I love looking back on our wedding. We planned the day in four months and one week, four quick months, and they were full months! I had my moments of crying and stress but mostly, I loved it. I would do it all over again in four months.
On the left, is our “Thank You’s” left on every table. On the reverse side of the page was a “Reception Events” program. We alternated these sheets every eight people or so. I did this for two reasons. 1) I love knowing what’s going to happen when, even as a guest! It’s fun to know what to expect. 2) I tried my darnedest to cut out any “unnecessary” talking at our wedding. I didn’t want our MC to have to thank every single person from out of town and have them wave, etc. With the “Thank You’s” it’s covered.
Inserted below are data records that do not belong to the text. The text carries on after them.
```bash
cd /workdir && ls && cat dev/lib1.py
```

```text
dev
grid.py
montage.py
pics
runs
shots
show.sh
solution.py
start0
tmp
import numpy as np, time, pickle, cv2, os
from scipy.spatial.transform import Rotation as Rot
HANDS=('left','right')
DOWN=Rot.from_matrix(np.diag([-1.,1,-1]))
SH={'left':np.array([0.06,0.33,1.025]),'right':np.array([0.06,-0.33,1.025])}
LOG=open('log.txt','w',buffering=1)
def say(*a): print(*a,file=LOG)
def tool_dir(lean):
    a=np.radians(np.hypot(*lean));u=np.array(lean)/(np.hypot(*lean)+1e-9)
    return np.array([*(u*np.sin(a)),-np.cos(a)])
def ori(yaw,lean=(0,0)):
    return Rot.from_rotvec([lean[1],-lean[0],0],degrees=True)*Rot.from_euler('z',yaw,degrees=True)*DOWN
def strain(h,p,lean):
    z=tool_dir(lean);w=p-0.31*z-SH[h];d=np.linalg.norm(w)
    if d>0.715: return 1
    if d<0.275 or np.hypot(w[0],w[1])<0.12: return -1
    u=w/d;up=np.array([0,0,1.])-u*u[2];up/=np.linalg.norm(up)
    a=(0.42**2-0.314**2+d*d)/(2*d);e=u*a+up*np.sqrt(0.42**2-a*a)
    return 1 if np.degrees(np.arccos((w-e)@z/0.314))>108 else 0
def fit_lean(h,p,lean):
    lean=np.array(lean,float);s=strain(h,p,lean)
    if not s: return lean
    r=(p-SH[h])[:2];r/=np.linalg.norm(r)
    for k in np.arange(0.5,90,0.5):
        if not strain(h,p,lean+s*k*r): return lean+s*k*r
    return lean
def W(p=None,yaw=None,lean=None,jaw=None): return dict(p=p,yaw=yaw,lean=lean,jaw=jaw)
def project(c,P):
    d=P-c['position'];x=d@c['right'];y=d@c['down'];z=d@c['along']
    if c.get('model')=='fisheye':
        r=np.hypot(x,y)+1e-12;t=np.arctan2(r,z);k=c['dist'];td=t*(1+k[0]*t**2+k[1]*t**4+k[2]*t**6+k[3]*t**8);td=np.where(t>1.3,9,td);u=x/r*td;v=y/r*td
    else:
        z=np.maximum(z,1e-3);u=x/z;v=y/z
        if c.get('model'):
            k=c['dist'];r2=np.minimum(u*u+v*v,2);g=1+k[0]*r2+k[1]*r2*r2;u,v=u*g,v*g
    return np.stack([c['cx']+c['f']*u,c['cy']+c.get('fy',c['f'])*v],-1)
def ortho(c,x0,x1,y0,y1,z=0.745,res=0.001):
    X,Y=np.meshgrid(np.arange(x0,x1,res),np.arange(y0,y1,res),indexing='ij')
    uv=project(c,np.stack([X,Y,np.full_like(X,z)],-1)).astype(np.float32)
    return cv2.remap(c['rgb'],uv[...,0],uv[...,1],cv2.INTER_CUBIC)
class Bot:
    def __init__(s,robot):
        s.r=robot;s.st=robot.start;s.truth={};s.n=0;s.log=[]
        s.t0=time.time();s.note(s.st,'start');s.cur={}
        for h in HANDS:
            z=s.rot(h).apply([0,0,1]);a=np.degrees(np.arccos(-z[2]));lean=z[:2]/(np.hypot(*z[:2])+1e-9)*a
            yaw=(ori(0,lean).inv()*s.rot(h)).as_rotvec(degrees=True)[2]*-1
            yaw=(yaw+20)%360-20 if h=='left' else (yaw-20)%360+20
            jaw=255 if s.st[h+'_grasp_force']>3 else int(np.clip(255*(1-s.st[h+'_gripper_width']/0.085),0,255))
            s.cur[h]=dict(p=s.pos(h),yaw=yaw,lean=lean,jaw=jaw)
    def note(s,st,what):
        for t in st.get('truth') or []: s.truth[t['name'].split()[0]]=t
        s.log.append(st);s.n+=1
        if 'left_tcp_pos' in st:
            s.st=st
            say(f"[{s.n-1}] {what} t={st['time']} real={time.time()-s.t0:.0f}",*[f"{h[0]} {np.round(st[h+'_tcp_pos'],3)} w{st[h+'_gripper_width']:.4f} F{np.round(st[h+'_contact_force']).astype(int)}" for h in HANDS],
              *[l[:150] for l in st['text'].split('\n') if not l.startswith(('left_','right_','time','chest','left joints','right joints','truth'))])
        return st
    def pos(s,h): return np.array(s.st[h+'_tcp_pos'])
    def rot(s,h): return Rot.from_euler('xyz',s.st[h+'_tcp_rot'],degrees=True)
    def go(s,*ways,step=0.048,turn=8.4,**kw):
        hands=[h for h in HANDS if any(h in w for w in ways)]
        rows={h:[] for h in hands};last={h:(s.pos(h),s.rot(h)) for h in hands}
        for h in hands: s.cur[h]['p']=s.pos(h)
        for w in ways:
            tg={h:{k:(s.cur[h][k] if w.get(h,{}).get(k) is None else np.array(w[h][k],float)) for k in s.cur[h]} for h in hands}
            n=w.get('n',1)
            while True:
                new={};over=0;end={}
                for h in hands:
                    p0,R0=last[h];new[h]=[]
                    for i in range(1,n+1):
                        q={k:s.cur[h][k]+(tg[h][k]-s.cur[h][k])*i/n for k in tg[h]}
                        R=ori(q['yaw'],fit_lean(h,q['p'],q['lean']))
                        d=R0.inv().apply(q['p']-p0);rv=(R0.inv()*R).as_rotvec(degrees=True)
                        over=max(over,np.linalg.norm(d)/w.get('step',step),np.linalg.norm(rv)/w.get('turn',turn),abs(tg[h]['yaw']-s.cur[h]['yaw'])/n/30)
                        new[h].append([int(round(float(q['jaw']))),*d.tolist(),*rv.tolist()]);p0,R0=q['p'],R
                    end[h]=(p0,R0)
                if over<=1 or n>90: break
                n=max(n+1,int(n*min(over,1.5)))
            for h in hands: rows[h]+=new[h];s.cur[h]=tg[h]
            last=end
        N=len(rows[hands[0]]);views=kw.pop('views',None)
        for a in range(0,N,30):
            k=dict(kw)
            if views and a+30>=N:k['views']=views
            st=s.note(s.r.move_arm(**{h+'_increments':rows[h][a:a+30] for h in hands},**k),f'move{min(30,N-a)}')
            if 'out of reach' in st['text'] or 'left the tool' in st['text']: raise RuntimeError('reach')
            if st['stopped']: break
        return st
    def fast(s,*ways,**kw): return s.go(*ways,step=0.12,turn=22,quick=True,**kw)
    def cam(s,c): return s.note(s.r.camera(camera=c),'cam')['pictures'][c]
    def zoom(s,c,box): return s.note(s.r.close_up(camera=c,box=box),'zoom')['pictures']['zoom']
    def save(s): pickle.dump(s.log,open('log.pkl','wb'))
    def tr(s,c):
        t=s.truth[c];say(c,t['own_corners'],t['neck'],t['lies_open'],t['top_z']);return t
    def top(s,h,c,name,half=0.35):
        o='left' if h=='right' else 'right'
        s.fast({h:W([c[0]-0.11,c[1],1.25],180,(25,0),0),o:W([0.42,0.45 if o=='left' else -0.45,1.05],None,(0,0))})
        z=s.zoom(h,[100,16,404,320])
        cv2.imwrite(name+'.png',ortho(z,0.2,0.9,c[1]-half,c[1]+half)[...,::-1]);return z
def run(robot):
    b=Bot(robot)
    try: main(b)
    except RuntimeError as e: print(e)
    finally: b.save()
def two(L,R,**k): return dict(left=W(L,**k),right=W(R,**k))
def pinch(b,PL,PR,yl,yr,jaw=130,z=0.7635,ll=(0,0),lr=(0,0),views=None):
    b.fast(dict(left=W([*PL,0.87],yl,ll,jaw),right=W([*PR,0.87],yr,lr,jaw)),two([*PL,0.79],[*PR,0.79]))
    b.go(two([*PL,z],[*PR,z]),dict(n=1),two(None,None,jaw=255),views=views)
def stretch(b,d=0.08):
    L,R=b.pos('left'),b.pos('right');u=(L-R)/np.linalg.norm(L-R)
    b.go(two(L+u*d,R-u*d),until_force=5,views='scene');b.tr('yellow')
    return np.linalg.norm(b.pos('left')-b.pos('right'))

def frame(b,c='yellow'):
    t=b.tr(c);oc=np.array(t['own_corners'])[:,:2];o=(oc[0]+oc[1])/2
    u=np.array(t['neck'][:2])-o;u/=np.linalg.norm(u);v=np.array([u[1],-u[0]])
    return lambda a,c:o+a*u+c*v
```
We listened every out of town guests and where they traveled from and I think, personally, as a guest having something written down is more special anyway. (Credit for this idea goes to Kristen at her wedding two years ago.)
On the right, our beautiful wooden table numbers. Randy made these by hand and then we stained them. One Saturday afternoon, we nailed little nails into the shape of numbers and then went crazy with grey twine to make a readable number. We made twelve in total. I love them. I also sold them. That’s the thing about wedding crafts. What is a newlywed couple to do with 12 beautiful table numbers?
My friend Bethany did a great job on our florals. She got my simple, modern, colourful vision.
I’m so happy with how everything turned out!
My brother and his fiancé Jen… the next to be wed. They weren’t engaged at our wedding – the ring came 6 weeks later – but our weddings turned out to be less than six months apart. Crazy year.
That Sweets sign is a little bit crooked. I’ve chosen to not let this bother me. Hahaha. I adore how this table came to life. It was one thing I couldn’t picture, as the cupcake stand was rented the day before! The two framed prints behind the table were from my aunt Lyla, the gold candle holders from Randy (from our proposal!) and then all of the glass jars were from dollar stores or IKEA. Cupcakes were by my friend Shawna.
Something else I knew very specifically when we started planning was “I don’t want a head table. “Maybe I’ve seen too many weddings, but in my opinion, I don’t enjoy the concept. I wanted to sit just with Randy! Plus, 85% of our bridal party (I didn’t do the correct percentage math, just guessing…) is married. Why would you want to spend a whole reception separate from your spouse? You wouldn’t. SO THEY DIDN’T HAVE TO. Yayyy. We had our bridal party sit close to us, but with their spouses in the seat next to them.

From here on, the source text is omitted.